Jerry Brown Funds Student Illegals, Cuts Middle-Class Scholarships
California Governor Jerry Brown won’t touch scholarship funding for illegal immigrant students while he cuts scholarship funding for middle-class U.S. citizens enrolled in higher education institutions, Campus Reform reports.
Awash in another budget deficit expected to hit $2 billion by this summer, Brown decided to trim education expenses — but spending on scholarships for illegals will continue to increase.
The 2017-18 Governor’s Budget detailed Brown’s intention of phasing out the Middle Class Scholarship program, which assists students who come from households with a combined income of $156,000 or less with 40 per cent of their tuition costs.
“Given the state’s overall financial condition, to continue the Administration’s support for long-term stable growth in funding…and to maintain the broad Cal Grant entitlement for the state’s neediest students, the Budget proposes a phase-out of the Middle Class Scholarship Program,” reads the budget.
The demise of the program is expected to achieve savings for the state of approximately $115 million per year by 2021.
But despite looming economic catastrophe, Brown isn’t keen on reducing scholarships for illegals who are routinely rewarded under the DREAM Act.
The Legislative Analyst’s Office (LAO) examined last year’s proposed budget and found that “implementation of the California Dream Act, which beginning in 2013–14 made certain undocumented and nonresident students eligible for state financial aid, accounts for $67 million of the increase in Cal Grant spending,” their report indicated.
Paul Golaszewski, Principal Fiscal & Policy Analyst for the LAO, told Campus Reform that the DREAM Act is going to cost California taxpayers $88.6 million in fiscal year 2017/18.

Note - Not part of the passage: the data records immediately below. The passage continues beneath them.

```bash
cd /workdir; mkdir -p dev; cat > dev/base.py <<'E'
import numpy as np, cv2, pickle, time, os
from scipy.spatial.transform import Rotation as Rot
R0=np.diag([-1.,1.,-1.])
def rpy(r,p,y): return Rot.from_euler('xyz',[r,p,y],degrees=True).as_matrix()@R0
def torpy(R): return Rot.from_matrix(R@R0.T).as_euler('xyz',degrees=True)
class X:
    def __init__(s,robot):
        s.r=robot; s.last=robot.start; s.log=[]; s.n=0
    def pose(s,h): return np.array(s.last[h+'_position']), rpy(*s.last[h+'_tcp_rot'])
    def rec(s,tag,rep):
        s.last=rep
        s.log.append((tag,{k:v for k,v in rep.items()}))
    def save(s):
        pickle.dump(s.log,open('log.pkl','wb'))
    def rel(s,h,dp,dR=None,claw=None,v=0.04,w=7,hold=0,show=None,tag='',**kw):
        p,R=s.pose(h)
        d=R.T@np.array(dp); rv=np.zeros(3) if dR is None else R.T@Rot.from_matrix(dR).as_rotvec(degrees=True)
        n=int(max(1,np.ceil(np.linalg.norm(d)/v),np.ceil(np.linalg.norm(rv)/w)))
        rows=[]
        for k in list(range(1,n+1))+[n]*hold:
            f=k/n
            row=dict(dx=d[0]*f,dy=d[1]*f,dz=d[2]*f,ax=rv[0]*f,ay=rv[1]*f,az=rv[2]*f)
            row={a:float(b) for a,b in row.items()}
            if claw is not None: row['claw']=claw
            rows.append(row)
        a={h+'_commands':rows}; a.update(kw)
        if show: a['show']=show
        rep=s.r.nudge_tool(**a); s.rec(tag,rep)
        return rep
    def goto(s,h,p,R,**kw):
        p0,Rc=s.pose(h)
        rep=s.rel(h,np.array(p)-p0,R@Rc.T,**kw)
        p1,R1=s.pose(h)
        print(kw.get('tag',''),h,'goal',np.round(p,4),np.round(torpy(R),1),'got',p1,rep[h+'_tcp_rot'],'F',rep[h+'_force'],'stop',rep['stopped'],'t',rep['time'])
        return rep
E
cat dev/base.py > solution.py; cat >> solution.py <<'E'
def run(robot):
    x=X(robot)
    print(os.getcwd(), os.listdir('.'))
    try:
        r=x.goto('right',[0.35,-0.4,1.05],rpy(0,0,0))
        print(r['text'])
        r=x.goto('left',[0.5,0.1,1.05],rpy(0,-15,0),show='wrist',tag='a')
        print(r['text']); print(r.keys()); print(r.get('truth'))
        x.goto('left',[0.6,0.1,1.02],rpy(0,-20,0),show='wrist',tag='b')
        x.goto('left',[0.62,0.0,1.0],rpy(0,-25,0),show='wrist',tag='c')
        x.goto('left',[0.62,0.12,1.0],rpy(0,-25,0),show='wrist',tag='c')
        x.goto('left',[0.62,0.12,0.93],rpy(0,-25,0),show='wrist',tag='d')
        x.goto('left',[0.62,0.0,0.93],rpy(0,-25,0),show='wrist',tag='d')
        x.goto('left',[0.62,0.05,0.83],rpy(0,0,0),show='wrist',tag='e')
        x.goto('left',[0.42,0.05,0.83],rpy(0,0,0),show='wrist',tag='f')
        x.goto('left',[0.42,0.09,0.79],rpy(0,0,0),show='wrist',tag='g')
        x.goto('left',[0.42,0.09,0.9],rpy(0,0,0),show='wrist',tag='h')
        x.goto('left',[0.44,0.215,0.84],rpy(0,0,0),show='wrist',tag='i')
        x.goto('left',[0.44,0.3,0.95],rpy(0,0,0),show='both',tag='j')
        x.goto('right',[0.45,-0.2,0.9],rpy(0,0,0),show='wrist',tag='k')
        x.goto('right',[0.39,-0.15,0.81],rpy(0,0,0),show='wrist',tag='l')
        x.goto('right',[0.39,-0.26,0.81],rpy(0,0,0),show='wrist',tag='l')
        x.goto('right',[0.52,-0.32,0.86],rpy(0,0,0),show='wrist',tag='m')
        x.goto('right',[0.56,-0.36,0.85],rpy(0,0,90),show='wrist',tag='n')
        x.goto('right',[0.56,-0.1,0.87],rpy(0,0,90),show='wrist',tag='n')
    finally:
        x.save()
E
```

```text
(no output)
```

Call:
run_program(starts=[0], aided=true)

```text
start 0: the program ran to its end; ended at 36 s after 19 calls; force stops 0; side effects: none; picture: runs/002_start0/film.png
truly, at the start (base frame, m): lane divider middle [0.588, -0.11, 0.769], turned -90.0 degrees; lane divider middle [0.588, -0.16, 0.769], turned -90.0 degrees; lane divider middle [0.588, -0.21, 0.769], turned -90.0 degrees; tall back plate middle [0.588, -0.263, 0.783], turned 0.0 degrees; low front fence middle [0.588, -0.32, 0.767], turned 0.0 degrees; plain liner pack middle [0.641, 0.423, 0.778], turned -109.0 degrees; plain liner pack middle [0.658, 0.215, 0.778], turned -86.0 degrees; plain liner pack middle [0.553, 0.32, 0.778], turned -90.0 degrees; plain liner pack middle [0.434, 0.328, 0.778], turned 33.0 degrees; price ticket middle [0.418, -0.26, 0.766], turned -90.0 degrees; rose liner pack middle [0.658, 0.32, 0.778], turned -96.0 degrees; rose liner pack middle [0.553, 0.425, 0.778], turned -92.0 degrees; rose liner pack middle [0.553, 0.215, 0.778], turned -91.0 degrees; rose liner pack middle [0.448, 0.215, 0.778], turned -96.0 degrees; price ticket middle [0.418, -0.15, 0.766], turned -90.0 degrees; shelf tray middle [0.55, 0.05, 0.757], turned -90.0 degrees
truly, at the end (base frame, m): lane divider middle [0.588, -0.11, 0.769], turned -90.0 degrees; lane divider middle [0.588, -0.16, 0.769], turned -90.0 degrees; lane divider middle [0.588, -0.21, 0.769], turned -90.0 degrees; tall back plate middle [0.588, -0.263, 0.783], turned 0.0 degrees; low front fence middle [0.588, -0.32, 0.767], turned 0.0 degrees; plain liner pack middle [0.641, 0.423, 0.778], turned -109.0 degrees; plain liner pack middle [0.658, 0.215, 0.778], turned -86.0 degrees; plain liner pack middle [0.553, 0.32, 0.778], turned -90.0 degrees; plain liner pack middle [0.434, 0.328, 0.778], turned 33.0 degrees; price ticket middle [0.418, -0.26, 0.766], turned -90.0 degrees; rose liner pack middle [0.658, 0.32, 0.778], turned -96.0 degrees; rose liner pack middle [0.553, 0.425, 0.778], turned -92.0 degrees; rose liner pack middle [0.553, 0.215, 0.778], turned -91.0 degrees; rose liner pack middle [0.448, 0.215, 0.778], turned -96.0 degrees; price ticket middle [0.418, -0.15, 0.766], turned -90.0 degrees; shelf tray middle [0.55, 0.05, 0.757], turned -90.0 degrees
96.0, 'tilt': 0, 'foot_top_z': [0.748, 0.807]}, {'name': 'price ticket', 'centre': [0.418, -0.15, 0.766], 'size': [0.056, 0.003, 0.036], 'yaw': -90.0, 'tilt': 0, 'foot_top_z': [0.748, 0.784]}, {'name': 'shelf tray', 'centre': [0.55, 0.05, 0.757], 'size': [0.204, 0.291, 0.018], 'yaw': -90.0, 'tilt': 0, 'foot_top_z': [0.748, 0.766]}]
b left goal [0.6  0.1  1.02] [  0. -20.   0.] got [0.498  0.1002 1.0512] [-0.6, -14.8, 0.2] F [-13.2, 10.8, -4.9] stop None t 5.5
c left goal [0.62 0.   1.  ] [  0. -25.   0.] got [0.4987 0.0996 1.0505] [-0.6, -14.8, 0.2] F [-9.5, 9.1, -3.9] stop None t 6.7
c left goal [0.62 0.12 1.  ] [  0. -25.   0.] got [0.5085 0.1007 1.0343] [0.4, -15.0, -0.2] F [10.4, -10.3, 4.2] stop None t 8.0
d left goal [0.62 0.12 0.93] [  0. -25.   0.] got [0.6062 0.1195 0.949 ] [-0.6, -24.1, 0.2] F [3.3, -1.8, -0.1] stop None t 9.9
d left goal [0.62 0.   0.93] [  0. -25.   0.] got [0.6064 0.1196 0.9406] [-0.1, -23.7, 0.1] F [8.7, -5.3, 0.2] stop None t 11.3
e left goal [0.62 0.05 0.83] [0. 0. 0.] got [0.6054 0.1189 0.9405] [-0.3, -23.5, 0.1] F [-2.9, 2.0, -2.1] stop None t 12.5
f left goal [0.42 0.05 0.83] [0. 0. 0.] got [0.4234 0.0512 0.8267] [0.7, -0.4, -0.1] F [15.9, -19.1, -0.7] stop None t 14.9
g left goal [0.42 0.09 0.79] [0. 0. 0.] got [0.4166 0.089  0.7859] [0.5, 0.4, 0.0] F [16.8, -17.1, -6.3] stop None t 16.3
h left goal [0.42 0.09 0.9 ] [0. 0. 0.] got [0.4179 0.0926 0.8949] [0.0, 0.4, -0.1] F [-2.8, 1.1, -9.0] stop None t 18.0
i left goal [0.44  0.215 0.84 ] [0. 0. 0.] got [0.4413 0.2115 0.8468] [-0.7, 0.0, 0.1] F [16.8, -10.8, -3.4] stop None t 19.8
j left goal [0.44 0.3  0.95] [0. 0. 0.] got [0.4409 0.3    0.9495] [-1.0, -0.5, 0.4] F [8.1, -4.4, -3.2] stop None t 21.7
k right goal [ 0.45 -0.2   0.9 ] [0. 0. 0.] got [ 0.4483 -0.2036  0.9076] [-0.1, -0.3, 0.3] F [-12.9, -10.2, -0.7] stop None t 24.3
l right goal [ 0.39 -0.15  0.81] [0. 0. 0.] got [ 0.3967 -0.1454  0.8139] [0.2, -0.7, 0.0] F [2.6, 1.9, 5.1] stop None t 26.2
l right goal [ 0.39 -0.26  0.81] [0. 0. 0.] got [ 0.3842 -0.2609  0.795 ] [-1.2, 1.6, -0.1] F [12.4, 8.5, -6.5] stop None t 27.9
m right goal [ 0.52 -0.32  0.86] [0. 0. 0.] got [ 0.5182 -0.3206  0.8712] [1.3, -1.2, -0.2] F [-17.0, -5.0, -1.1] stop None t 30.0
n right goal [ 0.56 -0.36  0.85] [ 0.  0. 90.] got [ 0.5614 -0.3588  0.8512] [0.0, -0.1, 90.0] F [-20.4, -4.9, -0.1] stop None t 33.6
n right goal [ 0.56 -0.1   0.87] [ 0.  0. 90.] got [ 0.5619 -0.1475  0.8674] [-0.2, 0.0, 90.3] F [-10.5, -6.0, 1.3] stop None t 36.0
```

Many middle-class families are outraged that student illegals are untouched by budget cuts while Brown is disinterested in the financial burdens of middle class families living in highly-taxed California. They say Brown’s plan lacks a basic comprehension of middle-class need.
“I wake up in the middle of the night thinking about this stuff,” Jill Cohen-Sandler, who has a daughter who plans to attend college, said in an interview with the Los Angeles Times. “I’m constantly calculating, how are we going to make this work?”
Rafi Sands, a UCLA student and vice president of Undergraduate Students Association Council, says Brown is fueling anger and confrontation in his state.
“It’s pitting groups of students against each other,” he told Campus Reform. “There’s an idea that middle-class students don’t deserve to be asking for aid and don’t need it, but from what I’ve seen, people could not be more wrong about that.”